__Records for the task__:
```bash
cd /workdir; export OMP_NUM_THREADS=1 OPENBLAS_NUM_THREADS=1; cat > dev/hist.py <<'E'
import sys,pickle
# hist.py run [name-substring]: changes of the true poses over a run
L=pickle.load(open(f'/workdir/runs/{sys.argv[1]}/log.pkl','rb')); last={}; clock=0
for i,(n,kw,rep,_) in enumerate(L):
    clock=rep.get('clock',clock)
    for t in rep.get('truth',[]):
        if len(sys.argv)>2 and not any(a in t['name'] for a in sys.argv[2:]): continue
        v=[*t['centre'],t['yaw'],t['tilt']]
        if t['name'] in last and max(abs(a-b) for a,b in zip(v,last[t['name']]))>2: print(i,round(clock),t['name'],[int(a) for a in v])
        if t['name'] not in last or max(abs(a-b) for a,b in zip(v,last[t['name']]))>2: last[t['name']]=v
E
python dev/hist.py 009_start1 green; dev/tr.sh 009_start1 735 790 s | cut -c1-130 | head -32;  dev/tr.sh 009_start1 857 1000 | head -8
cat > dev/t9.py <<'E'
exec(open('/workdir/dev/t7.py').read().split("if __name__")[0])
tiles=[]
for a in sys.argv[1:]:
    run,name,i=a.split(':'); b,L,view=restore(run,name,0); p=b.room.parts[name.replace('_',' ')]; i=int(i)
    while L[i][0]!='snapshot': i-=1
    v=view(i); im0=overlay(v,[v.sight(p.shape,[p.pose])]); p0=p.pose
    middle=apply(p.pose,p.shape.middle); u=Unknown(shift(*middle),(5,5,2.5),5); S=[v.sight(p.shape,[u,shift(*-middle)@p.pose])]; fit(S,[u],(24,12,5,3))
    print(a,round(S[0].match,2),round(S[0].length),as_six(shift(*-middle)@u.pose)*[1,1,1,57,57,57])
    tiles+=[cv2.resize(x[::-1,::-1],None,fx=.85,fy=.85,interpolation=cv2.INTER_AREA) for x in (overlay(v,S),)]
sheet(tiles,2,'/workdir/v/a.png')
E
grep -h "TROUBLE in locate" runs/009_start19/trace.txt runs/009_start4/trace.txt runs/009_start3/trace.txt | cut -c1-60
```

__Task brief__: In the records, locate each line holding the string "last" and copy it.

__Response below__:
L=pickle.load(open(f'/workdir/runs/{sys.argv[1]}/log.pkl','rb')); last={}; clock=0
        if t['name'] in last and max(abs(a-b) for a,b in zip(v,last[t['name']]))>2: print(i,round(clock),t['name'],[int(a) for a in v])
        if t['name'] not in last or max(abs(a-b) for a,b in zip(v,last[t['name']]))>2: last[t['name']]=v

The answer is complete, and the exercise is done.